Yeah, for sure. What could possibly go wrong…? So tell us about a problem that you’re using robots to solve.
We use robots for a lot of different things on Google Cloud. The example I used in the talk was about being able to run CI for things that are initiated by non-contributors. Many people in the community use dependency monitors, so things like Renovate, and those aren’t first-class members of a repository; they don’t have write access. But we don’t really wanna have developers having to screen repositories. And for most developers, this probably isn’t a huge problem, but at Google we have hundreds of repositories, and so having to go over each and every one just to initiate CI, to build and test the dependency update, is very painful.
So we can save literally hundreds of hours of developer time by using bots to do that work… And we use bots also for release management, publishing, docs monitoring… And we even take it – not quite to step five, but we have some robots that do bot monitoring.
For instance, our publishing flow to npm is multi-step. The first step is that we build CI, and we tag things on the GitHub side. But there’s a step after that that will publish to npm. And for some reason, in between those two - it doesn’t get all the way to the end - a bot comes through, it notices, and then it opens a bug for us. That sort of ties back into the talk - it’s good to scope your bots. So while it’s monitoring, it is a very simple task, the worst thing you can do is open bugs against a repo; we have some safeguards so it doesn’t try to open a lot of bugs, but… Yeah.
What could go wrong. So you have bots watching the bots?
Yeah, and the last bot in the chain is never really monitored, which is sort of problematic… But knock on wood, nothing terrible has happened yet.
So these bots that you’re building to watch and tag issues, and such - you’re using Probot for that… So Jason, why don’t you tell us a little bit about Probot?
Sure, I can do that. Before I do though, I had this really funny story that I wanna share about bots watching bots. There was this tweet where an open source project had a pull request where CI was run by a bot, it was then approved by a different bot, it was then deployed by a different bot, and then a different bot came along and said “Hey, congratulations everybody. Great job!” So who watches the bots, except when they’re kind of doing their own things… It’s kind of dangerous.
That’s awesome. [laughs]
[31:52] It was this sort of weird thing where bots were interacting with each other… It was awesome, and terrifying. So Probot - the tagline on the website is “It’s a framework for building GitHub Apps.” So GitHub Apps are a way to integrate with GitHub. Probot is very webhook-focused, so if something happens on GitHub, your Probot app will be set up to receive a webhook, and then it has all kinds of helper APIs to say “Okay, this happened on GitHub. Now, here’s how we’re gonna handle it.”

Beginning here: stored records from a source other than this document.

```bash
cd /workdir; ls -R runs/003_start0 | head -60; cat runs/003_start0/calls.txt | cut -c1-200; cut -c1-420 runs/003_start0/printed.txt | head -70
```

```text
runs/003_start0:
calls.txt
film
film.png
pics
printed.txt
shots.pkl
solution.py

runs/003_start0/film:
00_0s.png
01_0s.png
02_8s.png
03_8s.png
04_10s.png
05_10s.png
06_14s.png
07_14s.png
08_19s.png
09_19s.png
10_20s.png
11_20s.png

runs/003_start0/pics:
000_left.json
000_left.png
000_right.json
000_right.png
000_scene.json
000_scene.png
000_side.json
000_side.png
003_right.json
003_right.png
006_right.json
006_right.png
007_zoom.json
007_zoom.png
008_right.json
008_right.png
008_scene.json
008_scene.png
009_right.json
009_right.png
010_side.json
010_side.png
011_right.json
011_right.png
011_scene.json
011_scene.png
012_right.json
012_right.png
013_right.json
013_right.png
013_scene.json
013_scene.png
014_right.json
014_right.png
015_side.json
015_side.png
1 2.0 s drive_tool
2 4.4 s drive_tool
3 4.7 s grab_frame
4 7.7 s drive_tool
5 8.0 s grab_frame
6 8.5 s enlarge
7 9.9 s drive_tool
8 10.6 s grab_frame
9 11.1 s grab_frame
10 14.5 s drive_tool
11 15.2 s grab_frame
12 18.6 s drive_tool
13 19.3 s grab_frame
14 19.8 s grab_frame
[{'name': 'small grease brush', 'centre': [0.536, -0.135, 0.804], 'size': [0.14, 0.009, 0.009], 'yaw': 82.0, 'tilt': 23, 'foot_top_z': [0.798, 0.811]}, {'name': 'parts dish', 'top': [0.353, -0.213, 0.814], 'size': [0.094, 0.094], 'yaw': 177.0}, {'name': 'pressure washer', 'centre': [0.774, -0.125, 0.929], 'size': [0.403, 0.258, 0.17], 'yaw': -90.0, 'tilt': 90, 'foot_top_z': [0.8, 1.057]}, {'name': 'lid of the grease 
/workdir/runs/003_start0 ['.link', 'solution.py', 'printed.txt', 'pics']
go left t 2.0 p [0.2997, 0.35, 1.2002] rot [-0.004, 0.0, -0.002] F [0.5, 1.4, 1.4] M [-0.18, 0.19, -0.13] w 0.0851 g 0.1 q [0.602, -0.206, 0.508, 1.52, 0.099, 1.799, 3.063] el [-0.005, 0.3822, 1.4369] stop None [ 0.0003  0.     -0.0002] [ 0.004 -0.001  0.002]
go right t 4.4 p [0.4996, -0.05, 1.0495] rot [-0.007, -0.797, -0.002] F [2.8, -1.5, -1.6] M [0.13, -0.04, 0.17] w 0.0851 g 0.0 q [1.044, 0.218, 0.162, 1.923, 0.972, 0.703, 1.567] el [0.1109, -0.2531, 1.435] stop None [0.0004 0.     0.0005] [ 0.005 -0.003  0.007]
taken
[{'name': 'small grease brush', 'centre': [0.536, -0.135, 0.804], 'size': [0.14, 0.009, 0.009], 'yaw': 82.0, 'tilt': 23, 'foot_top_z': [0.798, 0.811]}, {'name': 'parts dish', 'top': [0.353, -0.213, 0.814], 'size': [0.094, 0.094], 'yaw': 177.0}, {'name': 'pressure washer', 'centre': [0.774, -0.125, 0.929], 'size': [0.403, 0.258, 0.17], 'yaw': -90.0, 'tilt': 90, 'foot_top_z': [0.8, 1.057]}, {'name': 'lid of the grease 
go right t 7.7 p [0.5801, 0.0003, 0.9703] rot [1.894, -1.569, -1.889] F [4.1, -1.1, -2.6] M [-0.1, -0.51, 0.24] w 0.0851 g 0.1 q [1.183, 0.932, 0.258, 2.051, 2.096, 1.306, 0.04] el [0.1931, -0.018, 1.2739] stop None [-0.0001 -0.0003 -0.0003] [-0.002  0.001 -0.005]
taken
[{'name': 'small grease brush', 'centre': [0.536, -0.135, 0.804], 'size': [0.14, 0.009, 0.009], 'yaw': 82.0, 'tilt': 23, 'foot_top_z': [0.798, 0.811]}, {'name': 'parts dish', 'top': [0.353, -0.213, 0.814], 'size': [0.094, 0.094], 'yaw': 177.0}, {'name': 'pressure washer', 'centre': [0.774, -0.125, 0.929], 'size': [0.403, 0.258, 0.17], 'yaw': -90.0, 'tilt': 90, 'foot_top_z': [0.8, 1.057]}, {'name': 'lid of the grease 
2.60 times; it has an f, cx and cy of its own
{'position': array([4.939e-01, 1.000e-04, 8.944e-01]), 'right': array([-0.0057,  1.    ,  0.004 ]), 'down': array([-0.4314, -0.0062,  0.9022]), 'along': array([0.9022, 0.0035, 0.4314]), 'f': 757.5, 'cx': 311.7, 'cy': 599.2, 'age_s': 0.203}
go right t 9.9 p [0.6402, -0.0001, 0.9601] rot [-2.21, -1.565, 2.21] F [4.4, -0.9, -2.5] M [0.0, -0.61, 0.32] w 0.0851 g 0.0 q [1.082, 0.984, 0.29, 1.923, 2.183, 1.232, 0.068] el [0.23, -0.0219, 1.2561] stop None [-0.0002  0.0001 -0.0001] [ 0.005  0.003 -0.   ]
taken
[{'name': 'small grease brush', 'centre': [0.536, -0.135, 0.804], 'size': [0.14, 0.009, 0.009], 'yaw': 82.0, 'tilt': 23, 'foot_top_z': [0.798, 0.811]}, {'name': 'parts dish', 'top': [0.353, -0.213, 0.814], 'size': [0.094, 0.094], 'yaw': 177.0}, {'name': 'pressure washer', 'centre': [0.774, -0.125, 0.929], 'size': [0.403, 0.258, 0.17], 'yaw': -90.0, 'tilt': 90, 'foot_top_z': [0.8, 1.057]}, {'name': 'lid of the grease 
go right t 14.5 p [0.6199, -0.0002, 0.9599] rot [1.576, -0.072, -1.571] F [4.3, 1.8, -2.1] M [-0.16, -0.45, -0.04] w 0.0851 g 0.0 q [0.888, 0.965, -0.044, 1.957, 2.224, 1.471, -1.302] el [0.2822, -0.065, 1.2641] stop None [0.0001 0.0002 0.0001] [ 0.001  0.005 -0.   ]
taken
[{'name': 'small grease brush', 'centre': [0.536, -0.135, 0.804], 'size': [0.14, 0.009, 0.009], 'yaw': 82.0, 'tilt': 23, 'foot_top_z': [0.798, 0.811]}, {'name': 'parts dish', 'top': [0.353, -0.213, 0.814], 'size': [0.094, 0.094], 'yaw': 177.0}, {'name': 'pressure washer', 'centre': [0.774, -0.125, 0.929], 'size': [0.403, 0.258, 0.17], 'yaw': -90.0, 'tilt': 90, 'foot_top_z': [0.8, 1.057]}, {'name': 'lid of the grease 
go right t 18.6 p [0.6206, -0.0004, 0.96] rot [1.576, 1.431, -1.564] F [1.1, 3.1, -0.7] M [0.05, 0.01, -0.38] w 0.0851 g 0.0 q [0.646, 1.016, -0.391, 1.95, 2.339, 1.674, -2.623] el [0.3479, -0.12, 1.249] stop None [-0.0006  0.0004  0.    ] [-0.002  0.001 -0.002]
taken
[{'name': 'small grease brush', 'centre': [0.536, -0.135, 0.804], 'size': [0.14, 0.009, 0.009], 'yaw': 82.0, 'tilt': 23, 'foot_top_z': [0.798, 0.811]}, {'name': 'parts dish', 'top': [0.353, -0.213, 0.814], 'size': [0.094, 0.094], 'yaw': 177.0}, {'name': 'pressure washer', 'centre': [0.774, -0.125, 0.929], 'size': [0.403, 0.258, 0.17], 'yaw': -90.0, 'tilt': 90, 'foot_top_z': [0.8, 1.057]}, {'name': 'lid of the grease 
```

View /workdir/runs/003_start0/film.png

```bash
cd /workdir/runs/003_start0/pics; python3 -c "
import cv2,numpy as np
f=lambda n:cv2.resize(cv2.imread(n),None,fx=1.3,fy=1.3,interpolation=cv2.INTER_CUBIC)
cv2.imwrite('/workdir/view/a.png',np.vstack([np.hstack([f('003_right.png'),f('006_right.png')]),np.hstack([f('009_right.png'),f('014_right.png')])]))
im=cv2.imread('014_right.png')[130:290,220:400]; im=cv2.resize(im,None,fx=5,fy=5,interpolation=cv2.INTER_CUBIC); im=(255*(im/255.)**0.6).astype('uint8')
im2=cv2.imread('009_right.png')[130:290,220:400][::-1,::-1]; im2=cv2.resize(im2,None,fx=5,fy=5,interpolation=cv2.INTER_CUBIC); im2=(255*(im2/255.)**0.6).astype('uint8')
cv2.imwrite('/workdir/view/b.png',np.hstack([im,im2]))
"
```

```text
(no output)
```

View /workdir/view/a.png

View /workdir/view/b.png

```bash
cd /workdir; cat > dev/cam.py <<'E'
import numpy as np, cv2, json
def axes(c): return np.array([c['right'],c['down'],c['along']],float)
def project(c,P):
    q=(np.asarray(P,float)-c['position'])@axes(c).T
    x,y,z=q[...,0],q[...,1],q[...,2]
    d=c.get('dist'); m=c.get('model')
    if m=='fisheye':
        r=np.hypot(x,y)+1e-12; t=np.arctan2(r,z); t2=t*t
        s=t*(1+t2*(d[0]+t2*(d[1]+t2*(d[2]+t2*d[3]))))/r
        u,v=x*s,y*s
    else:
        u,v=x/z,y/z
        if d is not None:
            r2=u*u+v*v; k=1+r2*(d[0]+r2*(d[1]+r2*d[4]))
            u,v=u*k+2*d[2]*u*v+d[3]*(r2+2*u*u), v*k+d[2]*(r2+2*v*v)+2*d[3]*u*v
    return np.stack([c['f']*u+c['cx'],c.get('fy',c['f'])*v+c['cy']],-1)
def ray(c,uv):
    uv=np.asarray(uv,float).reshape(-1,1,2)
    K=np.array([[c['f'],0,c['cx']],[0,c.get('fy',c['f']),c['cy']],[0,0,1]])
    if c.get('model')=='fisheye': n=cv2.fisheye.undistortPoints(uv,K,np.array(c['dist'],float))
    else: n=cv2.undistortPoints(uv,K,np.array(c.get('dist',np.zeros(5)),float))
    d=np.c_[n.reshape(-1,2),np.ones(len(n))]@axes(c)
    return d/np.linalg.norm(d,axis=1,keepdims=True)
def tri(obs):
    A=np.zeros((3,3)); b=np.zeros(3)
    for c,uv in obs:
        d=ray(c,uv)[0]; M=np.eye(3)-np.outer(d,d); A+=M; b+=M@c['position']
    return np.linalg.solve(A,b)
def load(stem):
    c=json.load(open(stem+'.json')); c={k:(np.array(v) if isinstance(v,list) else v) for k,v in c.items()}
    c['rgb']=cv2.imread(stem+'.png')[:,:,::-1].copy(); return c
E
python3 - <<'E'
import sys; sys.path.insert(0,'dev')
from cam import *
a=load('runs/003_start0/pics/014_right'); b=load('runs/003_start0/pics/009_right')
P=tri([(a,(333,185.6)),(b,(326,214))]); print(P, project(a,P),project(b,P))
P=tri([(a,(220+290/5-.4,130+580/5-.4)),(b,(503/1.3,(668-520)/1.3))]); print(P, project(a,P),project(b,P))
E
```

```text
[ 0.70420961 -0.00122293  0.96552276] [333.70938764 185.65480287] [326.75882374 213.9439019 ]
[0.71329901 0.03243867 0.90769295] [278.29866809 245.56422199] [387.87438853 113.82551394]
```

A very common example would be somebody pushed code, we wanna run CI - most CI providers will have that built-in, but if you wanted to build that through Probot, that’s how you would sort of frame it.
Nice. So that sounds very similar to how Actions work, from my understanding. They’re responding to Actions on a repository that might be essentially webhooks.
Yeah, totally. Probot does pre-date Actions. When Actions was coming along, the other Probot maintainers and I - we sort of look at it and said “Wow, this is awesome! This is great. This covers so many pain points that Probot has.” Probot is just a framework, it’s a Node.js framework; under the hook it’s running an Express server… So where do you deploy that? But with GitHub Actions, all of a sudden GitHub runs your workflow automation tools, which is really exciting.
Nice. That’s really cool. That was one takeaway that I took from your talk - the bots that you create are really just Node apps, and then you can put them under version control and keep them there. It sounds like you could do pretty much the same thing with GitHub Actions, where they’re just under version control in your repository itself.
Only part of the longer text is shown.